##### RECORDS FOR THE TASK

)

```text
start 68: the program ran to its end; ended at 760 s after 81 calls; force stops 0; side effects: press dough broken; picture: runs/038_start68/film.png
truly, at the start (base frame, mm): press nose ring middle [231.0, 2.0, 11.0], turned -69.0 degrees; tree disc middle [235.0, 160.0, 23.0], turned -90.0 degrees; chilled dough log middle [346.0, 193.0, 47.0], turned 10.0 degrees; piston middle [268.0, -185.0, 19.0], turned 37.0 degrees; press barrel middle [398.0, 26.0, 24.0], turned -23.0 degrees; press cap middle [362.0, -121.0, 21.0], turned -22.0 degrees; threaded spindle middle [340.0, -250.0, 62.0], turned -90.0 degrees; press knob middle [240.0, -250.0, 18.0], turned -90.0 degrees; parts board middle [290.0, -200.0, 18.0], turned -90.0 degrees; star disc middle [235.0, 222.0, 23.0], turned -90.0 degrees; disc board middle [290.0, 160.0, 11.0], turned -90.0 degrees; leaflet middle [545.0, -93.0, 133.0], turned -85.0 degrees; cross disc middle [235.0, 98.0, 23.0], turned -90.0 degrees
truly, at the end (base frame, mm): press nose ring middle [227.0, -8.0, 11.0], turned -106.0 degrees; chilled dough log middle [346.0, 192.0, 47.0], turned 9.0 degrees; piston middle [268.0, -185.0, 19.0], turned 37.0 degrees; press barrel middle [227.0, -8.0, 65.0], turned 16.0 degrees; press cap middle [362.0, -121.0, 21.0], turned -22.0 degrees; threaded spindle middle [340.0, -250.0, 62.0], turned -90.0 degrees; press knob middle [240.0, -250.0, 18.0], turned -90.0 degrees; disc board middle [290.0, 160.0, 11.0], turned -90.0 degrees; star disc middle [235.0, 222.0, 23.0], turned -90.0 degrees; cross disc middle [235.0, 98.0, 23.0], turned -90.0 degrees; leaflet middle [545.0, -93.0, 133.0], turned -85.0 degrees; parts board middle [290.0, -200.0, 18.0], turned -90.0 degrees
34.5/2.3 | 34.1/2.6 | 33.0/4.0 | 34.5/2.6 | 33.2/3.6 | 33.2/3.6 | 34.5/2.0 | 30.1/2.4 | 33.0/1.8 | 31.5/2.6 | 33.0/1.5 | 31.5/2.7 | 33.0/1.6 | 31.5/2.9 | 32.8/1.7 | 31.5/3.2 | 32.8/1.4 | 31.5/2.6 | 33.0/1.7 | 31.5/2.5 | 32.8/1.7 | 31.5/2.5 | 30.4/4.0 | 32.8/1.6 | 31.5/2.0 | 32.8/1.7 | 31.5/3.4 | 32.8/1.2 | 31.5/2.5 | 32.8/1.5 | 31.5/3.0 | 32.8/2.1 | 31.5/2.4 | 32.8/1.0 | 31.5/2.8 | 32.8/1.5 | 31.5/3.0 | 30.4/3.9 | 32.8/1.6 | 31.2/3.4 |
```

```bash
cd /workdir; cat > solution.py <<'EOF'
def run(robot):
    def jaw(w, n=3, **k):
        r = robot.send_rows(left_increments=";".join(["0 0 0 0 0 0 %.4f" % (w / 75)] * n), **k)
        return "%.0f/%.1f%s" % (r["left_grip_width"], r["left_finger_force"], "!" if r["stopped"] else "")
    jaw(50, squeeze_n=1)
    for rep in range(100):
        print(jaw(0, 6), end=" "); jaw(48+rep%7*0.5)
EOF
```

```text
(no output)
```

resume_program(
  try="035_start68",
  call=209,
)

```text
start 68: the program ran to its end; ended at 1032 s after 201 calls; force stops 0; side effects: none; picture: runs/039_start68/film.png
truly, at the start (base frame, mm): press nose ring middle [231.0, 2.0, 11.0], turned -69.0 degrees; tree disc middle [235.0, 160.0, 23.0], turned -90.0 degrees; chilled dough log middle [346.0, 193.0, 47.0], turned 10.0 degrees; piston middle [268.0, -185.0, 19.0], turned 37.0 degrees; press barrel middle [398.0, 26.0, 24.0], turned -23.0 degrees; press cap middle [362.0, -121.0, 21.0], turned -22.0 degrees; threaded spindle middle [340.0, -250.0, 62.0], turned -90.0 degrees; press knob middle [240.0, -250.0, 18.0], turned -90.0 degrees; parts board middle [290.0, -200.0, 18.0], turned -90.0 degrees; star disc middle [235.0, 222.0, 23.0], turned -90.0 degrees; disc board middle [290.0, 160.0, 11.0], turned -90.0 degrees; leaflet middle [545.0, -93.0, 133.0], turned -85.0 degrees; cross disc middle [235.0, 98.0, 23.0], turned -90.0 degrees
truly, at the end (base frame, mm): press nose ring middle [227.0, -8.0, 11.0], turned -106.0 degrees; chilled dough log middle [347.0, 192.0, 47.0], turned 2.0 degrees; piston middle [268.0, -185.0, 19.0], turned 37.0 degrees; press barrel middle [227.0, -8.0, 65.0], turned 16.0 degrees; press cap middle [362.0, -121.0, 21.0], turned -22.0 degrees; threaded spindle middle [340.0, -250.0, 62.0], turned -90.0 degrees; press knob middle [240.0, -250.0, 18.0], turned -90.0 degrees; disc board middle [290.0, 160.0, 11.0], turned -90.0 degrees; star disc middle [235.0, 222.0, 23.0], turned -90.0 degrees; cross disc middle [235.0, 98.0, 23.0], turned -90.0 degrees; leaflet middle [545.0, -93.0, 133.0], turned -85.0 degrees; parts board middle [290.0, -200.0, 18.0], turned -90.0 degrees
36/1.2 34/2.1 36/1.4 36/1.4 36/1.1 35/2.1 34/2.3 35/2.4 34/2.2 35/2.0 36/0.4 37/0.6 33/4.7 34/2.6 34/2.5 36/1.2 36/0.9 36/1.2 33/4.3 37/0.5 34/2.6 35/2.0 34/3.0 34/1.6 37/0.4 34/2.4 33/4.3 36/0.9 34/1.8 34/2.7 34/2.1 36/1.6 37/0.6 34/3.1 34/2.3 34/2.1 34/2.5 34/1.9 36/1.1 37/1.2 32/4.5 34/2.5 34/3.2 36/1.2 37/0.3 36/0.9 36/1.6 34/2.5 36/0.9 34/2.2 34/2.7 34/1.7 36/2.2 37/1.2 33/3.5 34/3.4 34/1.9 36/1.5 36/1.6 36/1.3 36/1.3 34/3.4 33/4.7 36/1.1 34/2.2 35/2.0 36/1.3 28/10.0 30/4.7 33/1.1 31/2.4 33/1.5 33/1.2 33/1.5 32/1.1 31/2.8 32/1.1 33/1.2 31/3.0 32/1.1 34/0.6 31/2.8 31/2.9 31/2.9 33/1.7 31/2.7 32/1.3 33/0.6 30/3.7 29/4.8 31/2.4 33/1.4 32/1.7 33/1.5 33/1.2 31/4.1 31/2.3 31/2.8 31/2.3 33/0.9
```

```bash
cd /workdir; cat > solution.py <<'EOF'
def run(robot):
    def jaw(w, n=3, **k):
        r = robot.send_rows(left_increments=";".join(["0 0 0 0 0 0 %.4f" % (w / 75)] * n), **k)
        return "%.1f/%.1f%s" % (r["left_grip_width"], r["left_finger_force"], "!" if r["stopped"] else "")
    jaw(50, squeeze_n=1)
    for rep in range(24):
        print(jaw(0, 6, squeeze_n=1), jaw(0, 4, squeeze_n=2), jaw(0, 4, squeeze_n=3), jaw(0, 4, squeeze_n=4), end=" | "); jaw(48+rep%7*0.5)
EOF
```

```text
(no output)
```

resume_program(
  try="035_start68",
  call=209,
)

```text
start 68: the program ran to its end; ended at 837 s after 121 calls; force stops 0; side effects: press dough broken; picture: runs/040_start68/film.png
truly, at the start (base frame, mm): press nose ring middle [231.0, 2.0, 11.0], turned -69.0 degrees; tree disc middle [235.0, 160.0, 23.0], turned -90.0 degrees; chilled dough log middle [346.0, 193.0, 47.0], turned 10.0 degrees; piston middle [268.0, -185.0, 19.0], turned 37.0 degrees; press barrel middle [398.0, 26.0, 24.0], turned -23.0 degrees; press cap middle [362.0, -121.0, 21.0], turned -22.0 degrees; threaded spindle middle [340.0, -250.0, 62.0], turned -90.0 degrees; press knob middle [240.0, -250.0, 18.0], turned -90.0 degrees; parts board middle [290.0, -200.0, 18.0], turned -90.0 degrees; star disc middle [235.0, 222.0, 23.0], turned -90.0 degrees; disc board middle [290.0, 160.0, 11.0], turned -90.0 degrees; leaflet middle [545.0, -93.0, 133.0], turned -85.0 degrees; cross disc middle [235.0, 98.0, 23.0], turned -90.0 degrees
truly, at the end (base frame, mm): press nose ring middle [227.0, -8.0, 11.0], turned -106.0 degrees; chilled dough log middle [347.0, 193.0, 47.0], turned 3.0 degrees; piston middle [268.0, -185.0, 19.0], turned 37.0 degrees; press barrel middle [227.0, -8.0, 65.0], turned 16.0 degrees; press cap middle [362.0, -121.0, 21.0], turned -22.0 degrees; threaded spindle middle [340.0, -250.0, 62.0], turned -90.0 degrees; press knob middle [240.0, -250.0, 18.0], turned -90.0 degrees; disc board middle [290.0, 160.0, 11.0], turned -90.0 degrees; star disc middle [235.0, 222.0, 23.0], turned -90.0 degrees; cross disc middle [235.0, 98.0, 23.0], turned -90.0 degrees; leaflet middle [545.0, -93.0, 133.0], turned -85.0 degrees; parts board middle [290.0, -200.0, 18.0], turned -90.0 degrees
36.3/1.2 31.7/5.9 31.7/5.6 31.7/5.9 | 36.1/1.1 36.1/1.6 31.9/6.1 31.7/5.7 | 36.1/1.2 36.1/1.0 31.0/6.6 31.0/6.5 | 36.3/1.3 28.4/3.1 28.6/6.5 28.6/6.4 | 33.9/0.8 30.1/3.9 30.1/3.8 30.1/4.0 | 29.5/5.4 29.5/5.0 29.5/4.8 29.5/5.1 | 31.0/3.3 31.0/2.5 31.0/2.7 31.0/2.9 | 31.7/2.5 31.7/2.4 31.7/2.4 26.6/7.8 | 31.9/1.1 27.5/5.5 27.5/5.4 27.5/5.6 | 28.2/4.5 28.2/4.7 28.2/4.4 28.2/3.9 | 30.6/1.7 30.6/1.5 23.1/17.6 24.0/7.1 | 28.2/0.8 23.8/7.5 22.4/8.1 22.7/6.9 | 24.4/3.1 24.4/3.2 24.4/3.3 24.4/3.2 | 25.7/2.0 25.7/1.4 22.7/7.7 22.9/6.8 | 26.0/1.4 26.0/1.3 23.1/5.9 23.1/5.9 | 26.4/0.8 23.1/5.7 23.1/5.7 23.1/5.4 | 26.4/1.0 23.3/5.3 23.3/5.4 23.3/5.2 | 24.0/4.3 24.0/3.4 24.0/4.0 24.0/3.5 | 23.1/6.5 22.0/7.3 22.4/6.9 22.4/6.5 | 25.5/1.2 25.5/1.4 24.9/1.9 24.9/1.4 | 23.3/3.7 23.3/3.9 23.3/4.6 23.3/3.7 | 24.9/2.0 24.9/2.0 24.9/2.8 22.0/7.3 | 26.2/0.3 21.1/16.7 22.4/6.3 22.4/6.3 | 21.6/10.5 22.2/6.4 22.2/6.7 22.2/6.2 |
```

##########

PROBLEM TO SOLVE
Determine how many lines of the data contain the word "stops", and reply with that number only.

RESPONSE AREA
3